Ich will jetzt den Brief fertigschreiben, ehe ich sonst was lese, damit Ihr ihn bis Sonntag habt. Sonst würde ich gleich den Aufsatz über Martin Heideggers Kunstauffassung lesen. So leid es mir ja ist, komme ich vor den anderen vollen Aufgaben hier gar nicht dazu über Heidegger arbeiten zu können, was ich mir ja für dieses Semester vorgenommen hatte. Aber so ist es wirklich nicht möglich, diese Arbeit auch noch unterzubringen. Hätte ich noch S.-A.Dienst oder Sport zu machen, so wäre überhaupt nicht auszukommen. Aber ich lasse mich durch nichts ablenken. Allerdings führe ich es durch, neben der Arbeit mit ganz abstrakter, gedanklicher Materie immer etwas zu lesen, was Material gibt. So habe ich zur Zeit ein Buch über Napoleon vorgenommen, was ich von Siegfried zur Konfirmation geschenkt bekam; damals habe ich es nicht verstanden; aber jetzt habe ich viele Freude daran. So etwas ists ich nötig: man darf nicht nur analysieren, das ist dem Gehirn nicht gesund.
Liebe Grossmutter, die - im März in ihr 80.gehende, dafür aber immer noch regsame Frau Eigenbrod ? lässt sich, wie auch Frau Theil, für Deinen lieben Gruss bedanken und ihn erwidern. Sie erinnert sich sehr genau an Dich aus der Zeit, wo Du meine Eltern hier besuchtest. ich hätte damals im Wäschekorb gelegen.
Nun lebt wohl und seid nochmals sehr herzlich bedankt.

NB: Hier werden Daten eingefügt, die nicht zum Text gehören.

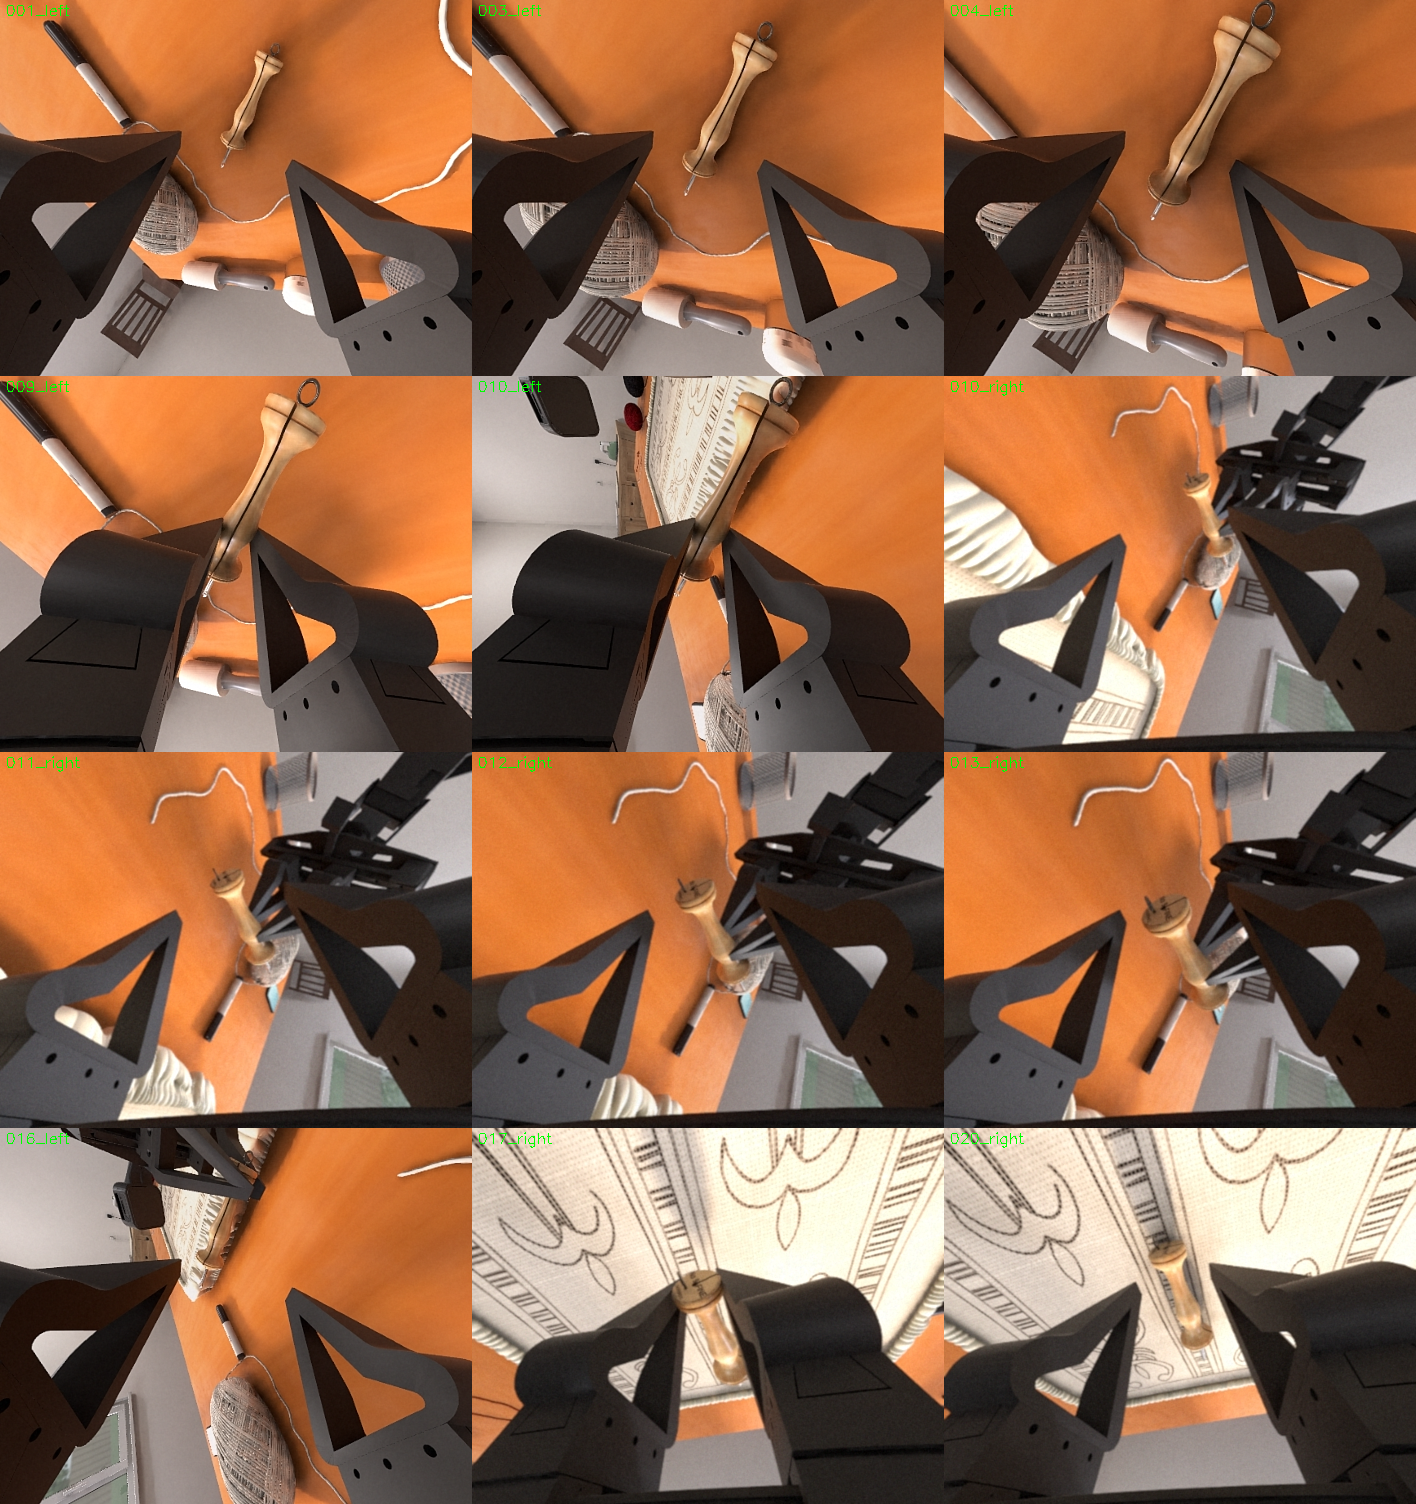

Ich grüsse Euch und auch Hildegard und Siegfried (wenn Ihr denen mal schreibt!)  tausend mal Euer Enkel Wolfgang








Brief zum "Jahrbuch für Philosophie und phänomenologische Forschung" von 1916









                                                                                                                  Jena, d.30.XI.




Liebe Mutter !
ich bin mit der zeit knauserig geworden - zum Briefeschreiber betraf es immer langer Vorstellung der Notwendigkeit des Unternehmens. Drum bekommst Du jetzt auch keinen Gruss aufs en Sonntag. Immerhin habe ich gestern auf ein inhaltsreiches Päckle von den Grosseltern hin gleich einen langen Brief losgelassen und auch der Tante Gretel (hoffentlich wird es was mit dem „zweifachen Segen“) einen Adventsgruss (aber ganz ohne christliche ??? Hinweise???) und ein kleines Büchle geschickt, ich nahm an, da würde sie eine Freunde dran haben. Bis jetzt habe ich noch nicht einmal Sport gemacht; von Tanzstunden etc überhaupt nicht zu reden. der Tag könnte doppelt so lang sein. Die vergangene Woche kam ich nid vor Mitternacht ins Bett, dreimal zwischen zwei und drei Uhr. Dafür schlief ich dann auch bis 8 Uhr - aber es ist doch ein bissel wenig Schlaf. Heute Mittag hat es sich dann gezeigt: Als ich nach dem Mittagessen im „Napoleon“ lesen wollte, konnte ich knapp 8 Seiten lang die Aufmerksamkeit aufbringen - dann fielen mir aber die Augen zu. da habe ich mich auf die Couch gelegt und habe prompt durchgeschlafen von 3 1/4 bis 3/4 7 Uhr. Und zwar obwohl sie unten Sturm geläutet haben, um mir mitzuteilen,  ich solle zum Kaffee kommen. - heute hatte ich im Proseminar bei Bauch ein Referat über Hume, Mittwoch bei Linke eines über das Problem der Evidenz in der Geschichte der Philosophie (also nächsten Mittwoch) und in vierzehn Tagen steigt eines in Bauchs Hauptseminar über ein Kapitel seiner „Grundzüge der Ethik“. Die Arbeit hierfür wird in der nächsten Zeit neben der Bearbeitung des Kantkollegs die meiste Zeit und Mühe beanspruchen. -
Weisst Du, dass die Dissertation von Hermann Ritzel nach dessen Tode in dem Jahrbuch von Husserl über „Philosophie und phänomenologische Forschung“ vom 1916 veröffentlicht wurde?
Linke sprach mich daraufhin an. Ich habe dann nachgesehen, und tatsächlich stimmt es. ich werde sie wohl morgen wieder mal in Angriff nehmen.
Leb wohl - ich will endlich mal vor Mitternacht ins Bett. Viele Grüsse und eine schöne Adventszeit Dein Wolfgang.